For men, replacement of two hormones, progesterone, and testosterone but not estradiol would make sense. That is because some testosterone would be converted to estradiol via enzymes. A man only needs a small amount of estradiol. Though, if the estradiol is too low, estradiol replacement can be used.

For women, replacement of three hormones progesterone, testosterone, and estradiol, would make sense. A woman’s testosterone level is too low to convert enough estradiol via enzymes to the level that a woman needs. Therefore, women need to replace all three ovarian hormones.

How does a doctor know how much to give of each ovarian hormone when treating severe hypogonadism?

Usually, a doctor will use recommended dosages based on published studies that document therapeutic levels.

But, there are no therapeutic levels published for women. However, there are published therapeutic levels for men.

With no published data on healthy ranges for a woman with severe hypogonadism, every doctor must decide for him or herself what are the healthiest levels. With no published guidelines, a doctor will often under treat women.

What are the functions of the ovaries?

The ovaries have two main functions.

  1. The ovaries provide ovarian hormones, progesterone, testosterone, and estradiol. The ovaries produce ovarian hormones every moment of the day, every day of the month.
  2. The ovaries also provide an egg once a month for reproduction, which can be fertilized within 72 hours of ovulation.

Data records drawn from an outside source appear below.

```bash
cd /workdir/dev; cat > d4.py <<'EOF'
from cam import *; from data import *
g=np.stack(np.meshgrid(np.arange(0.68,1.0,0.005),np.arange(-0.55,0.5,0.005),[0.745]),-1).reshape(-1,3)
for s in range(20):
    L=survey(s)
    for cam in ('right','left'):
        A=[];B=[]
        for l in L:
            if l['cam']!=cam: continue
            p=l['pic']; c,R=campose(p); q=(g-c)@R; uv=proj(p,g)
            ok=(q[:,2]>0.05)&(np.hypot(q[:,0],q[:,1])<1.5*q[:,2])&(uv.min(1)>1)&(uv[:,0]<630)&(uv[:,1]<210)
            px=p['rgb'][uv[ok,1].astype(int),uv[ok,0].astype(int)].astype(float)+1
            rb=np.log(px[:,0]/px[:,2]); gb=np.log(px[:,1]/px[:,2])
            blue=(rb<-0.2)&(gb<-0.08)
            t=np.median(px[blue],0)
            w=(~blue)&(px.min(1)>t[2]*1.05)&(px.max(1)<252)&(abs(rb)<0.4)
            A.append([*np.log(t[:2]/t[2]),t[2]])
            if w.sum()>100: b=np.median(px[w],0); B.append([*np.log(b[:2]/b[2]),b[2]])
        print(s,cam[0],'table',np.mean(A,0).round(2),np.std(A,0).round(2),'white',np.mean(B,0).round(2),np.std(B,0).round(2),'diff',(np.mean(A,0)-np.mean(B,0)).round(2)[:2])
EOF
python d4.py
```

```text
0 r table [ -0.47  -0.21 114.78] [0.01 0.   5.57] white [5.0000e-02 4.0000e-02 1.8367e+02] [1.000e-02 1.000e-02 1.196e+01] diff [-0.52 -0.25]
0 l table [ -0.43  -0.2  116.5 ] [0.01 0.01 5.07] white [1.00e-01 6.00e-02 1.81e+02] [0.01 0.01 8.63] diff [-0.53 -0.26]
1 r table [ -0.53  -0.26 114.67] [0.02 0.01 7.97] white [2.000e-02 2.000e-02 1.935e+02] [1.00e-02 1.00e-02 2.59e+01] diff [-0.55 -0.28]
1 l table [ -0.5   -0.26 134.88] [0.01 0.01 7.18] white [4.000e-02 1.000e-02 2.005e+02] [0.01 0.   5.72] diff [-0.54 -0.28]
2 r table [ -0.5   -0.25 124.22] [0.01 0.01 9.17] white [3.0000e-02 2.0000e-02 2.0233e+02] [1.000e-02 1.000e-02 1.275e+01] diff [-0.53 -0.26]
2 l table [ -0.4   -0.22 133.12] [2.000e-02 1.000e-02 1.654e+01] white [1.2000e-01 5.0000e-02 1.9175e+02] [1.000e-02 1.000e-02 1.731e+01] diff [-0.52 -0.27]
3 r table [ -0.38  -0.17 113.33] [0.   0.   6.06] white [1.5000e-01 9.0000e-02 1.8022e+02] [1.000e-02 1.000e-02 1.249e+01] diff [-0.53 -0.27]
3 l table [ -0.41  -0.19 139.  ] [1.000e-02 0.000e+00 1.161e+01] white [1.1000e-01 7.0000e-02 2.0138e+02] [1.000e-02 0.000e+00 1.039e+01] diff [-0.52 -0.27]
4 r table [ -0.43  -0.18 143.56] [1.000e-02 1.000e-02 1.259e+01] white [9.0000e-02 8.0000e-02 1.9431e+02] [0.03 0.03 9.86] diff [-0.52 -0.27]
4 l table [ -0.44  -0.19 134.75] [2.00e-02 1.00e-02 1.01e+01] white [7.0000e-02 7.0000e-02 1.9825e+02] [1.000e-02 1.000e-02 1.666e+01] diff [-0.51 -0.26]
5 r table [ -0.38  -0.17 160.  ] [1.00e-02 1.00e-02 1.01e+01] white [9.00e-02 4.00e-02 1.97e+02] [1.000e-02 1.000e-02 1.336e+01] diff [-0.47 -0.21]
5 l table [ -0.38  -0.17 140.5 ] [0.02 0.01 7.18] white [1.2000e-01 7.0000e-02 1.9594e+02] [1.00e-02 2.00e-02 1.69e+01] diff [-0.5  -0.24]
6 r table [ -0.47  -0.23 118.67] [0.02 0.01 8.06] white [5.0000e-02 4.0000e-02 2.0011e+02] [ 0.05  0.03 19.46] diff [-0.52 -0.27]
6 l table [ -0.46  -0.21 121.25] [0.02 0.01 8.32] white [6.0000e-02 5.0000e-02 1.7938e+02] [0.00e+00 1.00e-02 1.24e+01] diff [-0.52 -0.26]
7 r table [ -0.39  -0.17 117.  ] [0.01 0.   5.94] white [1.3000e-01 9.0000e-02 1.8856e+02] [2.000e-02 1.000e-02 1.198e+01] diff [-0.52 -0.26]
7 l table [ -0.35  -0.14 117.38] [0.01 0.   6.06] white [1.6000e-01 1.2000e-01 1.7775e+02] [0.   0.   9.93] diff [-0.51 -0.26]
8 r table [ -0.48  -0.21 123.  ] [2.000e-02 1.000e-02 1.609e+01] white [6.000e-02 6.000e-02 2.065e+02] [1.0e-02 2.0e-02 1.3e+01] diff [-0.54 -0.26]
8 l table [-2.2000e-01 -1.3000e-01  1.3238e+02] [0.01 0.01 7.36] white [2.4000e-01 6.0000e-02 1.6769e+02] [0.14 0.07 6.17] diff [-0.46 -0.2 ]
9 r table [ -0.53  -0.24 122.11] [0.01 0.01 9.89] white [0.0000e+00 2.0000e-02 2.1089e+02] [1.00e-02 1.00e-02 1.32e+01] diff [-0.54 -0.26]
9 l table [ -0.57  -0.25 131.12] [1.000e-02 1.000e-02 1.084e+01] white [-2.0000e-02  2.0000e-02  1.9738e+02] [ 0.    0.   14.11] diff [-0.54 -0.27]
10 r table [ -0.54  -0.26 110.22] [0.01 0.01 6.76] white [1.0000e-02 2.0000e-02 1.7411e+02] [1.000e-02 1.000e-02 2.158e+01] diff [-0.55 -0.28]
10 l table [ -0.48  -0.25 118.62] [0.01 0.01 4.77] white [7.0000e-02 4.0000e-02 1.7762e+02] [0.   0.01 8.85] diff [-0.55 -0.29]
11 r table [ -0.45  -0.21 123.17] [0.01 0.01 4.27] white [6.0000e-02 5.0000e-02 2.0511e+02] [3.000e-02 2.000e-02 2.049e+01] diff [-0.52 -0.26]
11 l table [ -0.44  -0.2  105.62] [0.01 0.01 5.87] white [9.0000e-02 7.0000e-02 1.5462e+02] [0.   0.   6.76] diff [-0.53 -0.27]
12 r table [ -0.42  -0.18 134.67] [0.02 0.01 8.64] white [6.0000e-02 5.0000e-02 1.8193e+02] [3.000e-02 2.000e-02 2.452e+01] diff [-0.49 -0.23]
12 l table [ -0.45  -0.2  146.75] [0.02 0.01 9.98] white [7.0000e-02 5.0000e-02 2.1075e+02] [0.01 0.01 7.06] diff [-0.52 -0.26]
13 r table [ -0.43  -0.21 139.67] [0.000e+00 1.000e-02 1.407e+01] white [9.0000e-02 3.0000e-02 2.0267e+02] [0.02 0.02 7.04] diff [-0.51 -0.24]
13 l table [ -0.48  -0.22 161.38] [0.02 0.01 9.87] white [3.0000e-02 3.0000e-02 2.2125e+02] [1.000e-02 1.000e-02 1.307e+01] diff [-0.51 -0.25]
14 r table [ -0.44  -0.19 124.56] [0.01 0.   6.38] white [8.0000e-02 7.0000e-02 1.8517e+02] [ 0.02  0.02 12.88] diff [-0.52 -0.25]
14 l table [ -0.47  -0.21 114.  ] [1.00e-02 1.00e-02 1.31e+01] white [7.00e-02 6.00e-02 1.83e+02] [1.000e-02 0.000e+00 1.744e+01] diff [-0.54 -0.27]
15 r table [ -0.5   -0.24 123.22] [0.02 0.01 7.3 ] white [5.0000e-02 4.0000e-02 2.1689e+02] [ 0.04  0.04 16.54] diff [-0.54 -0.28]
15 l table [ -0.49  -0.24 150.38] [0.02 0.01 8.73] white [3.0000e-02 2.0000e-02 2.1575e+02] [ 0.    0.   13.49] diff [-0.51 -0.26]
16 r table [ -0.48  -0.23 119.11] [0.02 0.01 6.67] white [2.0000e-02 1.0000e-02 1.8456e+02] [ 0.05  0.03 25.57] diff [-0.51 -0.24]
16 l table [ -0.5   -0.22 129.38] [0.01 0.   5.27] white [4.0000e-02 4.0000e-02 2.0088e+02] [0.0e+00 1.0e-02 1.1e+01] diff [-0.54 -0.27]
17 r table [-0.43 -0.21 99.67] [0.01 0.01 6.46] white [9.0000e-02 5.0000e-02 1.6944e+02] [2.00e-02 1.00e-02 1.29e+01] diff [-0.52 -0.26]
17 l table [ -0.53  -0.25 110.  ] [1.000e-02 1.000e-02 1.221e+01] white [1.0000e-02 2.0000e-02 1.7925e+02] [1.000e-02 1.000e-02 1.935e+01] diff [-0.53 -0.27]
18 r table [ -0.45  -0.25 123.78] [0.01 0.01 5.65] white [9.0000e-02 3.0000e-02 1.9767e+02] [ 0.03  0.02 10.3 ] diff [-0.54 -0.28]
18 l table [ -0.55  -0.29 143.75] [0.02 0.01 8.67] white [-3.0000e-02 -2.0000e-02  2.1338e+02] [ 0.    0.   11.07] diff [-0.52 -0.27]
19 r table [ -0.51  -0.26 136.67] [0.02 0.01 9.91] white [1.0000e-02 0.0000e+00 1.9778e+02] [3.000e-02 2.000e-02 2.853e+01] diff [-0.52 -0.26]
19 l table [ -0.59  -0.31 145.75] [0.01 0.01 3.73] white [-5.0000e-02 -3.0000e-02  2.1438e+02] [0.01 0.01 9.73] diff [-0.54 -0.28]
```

Which is more important, producing ovarian hormones 24/7 or producing an egg that can be fertilized over 3 days?

Both of these functions are equally important because one can’t happen without the other.

Isn’t treatment over medicalized?

No, because over treatment would suggest that no disease exists. Severe hypogonadism is a very real and devastating disease.

Are women wrong to turn down treatment?

No, everyone has the right to turn down treatment for a disease.